Doze anos após descer a rampa do Palácio do Planalto, o ex-presidente Fernando Henrique Cardoso continua sendo uma das vozes mais respeitadas e atuantes da oposição. Tamanho prestígio pôde ser verificado na segunda-feira 22, em São Paulo, em evento organizado pelo Grupo de Líderes Empresariais (Lide), que reuniu cerca de 600 empresários e executivos. FHC foi aplaudido de pé cinco vezes durante uma palestra de apenas 25 minutos, na qual transmitiu uma mensagem de “indignação” que vai ao encontro do que pensa o setor produtivo. “O Brasil perdeu o rumo”, afirmou o ex-presidente.

No entanto, foi na parte final da apresentação, quando o tema corrupção ganhou ênfase, que o PIB empresarial ovacionou o sociólogo de 83 anos. “Os donos do poder são responsáveis pela corrupção quando ela é sistêmica”, afirmou FHC. “E no Brasil nós temos uma corrupção sistêmica.” A crítica, em tom de desabafo, tinha como alvo o mais recente escândalo de desvio de recursos públicos, que envolve a Petrobras, a maior companhia brasileira. “Não é possível que uma empresa como a Petrobras tenha três diretores acusados de corrupção e de ligação com partidos”, disse FHC, que é presidente de honra do PSDB.

“Não é possível que quem teve o comando nunca tenha visto nada disso. Ou é incompetente ou é conivente. E tem de ser cobrado.” Esse é também o discurso da presidenta Dilma Rousseff, embora os diretores acusados de corrupção tenham sido nomeados no governo do seu antecessor, Luiz Inácio Lula da Silva, quando ela era ministra das Minas e Energia (2003-2005), ministra-chefe da Casa Civil (2005-2010) e presidente do Conselho de Administração da Petrobras (2003-2010). Apesar dos cargos, Dilma garante desconhecer os “malfeitos” da época, colocando-os na conta dos ex-diretores de Abastecimento Paulo Roberto Costa e da Área Internacional Nestor Cerveró, funcionários de carreira da empresa.

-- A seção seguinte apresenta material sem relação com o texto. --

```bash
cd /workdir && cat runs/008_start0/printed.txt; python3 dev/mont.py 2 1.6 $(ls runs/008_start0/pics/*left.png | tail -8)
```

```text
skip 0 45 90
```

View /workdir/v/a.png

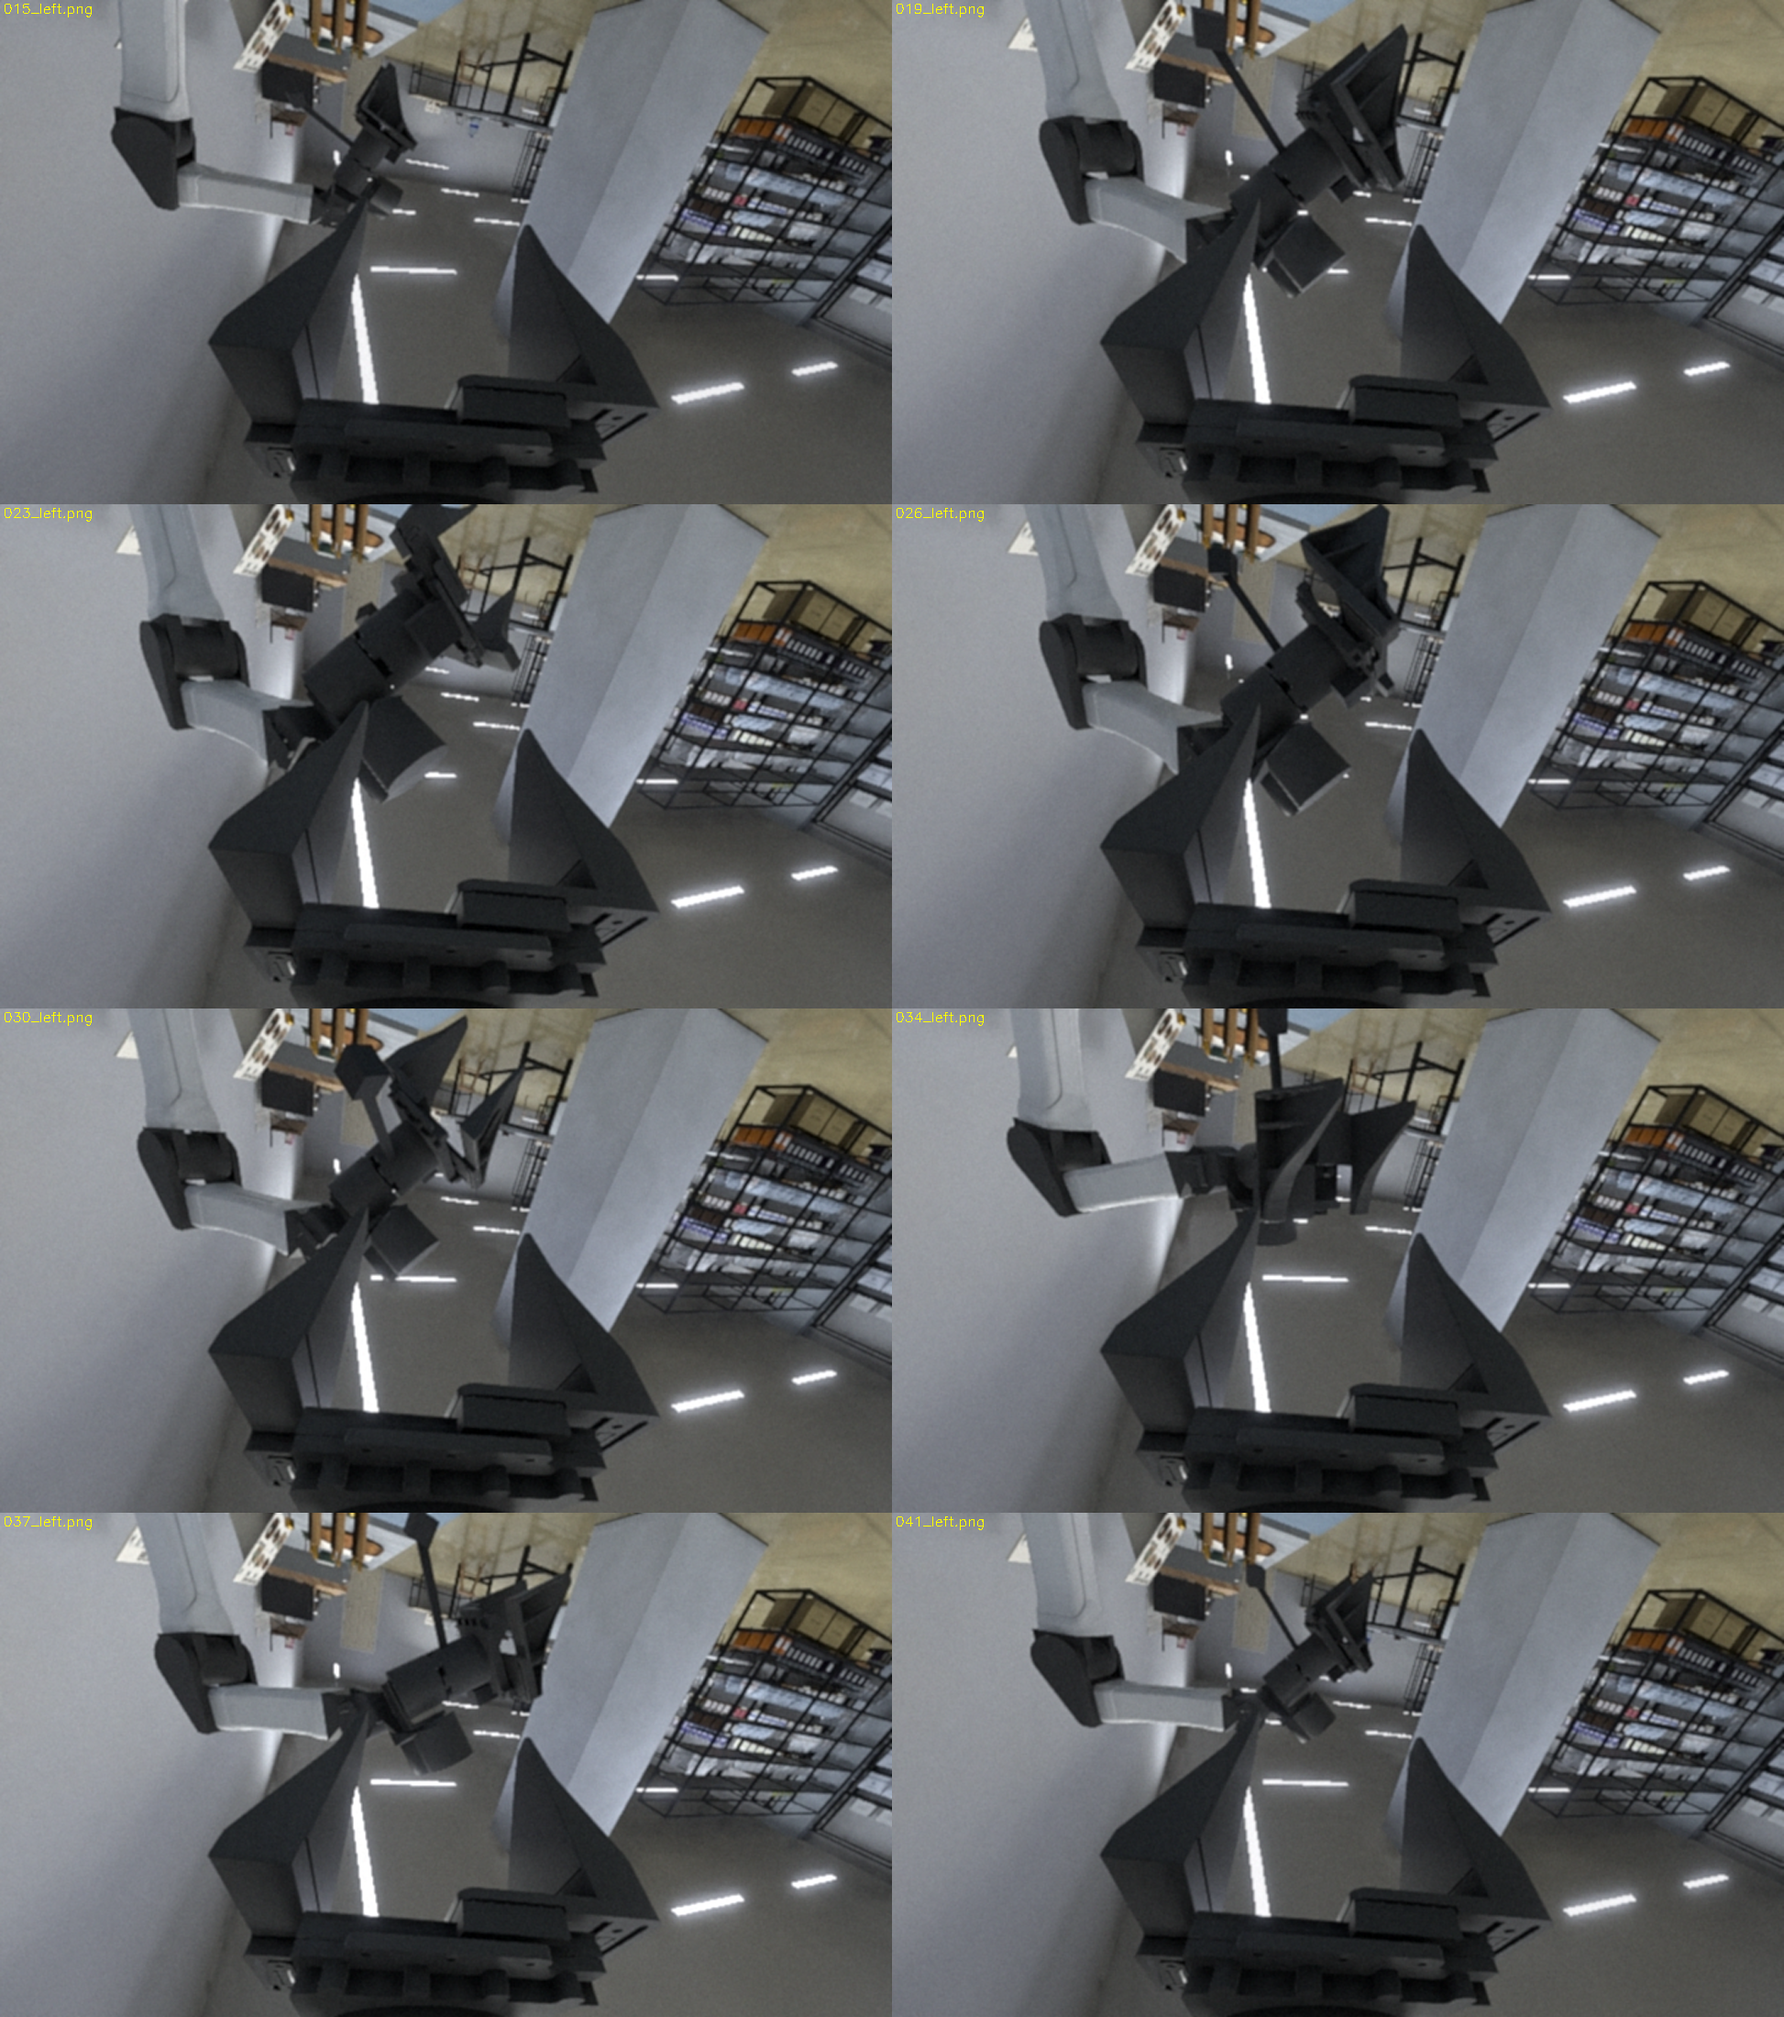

Outro diretor sob suspeita, que também deve ser ouvido pela Comissão Parlamentar Mista de Inquérito (CPMI) que investiga o caso, é Renato Duque, diretor de 2003 a 2012. Todos foram indicados pelos partidos de coalizão do governo. Dilma garante que Costa tinha “credenciais” para chegar ao cargo de diretor. “Ele não foi escolhido fora dos quadros da Petrobras. Ele tem 30 anos de Petrobras e, antes de ir para a diretoria, fez uma carreira dentro da Petrobras” afirmou. A presidenta diz que tanto a Polícia Federal quanto o Ministério Público têm autonomia para investigar casos como esse e reclama que o escândalo está sendo usado de “forma eleitoreira” pelos candidatos da oposição.

Mas não é somente a oposição que aponta problemas nos contratos da estatal. O Tribunal de Contas da União (TCU) responsabilizou os 11 diretores da Petrobras por prejuízos na compra, por R$ 1,25 bilhão, da refinaria de Pasadena, nos Estados Unidos, e vai cobrar na Justiça o ressarcimento. Em nota, a Petrobras afirma que vem prestando todas as informações solicitadas pelos órgãos de controle e fiscalização. Depois de fazer um acordo de delação premiada, Costa prestou depoimento durante três semanas à Polícia Federal e contou como funcionava o esquema.

Na sexta-feira 26, o jornal O Globo revelou que Costa confessou ter recebido US$ 1,5 milhão para não atrapalhar a compra da refinaria. Ele contou ainda ter ganho US$ 23 milhões de uma empreiteira para facilitar contratos. O diretor-executivo da ONG Transparência Brasil, Claudio Weber Abramo, concorda com a avaliação do ex-presidente Fernando Henrique de que o Executivo tem a obrigação de zelar pelas indicações que faz. “É impossível que o governo se exima da corrupção sendo que foi ele que fez a indicação”, afirma.

Para Abramo, as indicações políticas são a raiz da corrupção. “Isso não acontece só no atual governo, mas até no menor município brasileiro.” Para evitar que casos como esse continuem acontecendo são necessários novos mecanismos de controle. “É preciso assegurar autonomia às agências reguladoras e criar mecanismos para impedir as nomeações políticas”, diz Emilio Carazzai, conselheiro de administração do Instituto Brasileiro de Governança Corporativa (IBGC) e presidente da Caixa Econômica Federal entre 1999 e 2002. Para combater a corrupção sistêmica, como alerta FHC, é necessário realizar mudanças sistêmicas.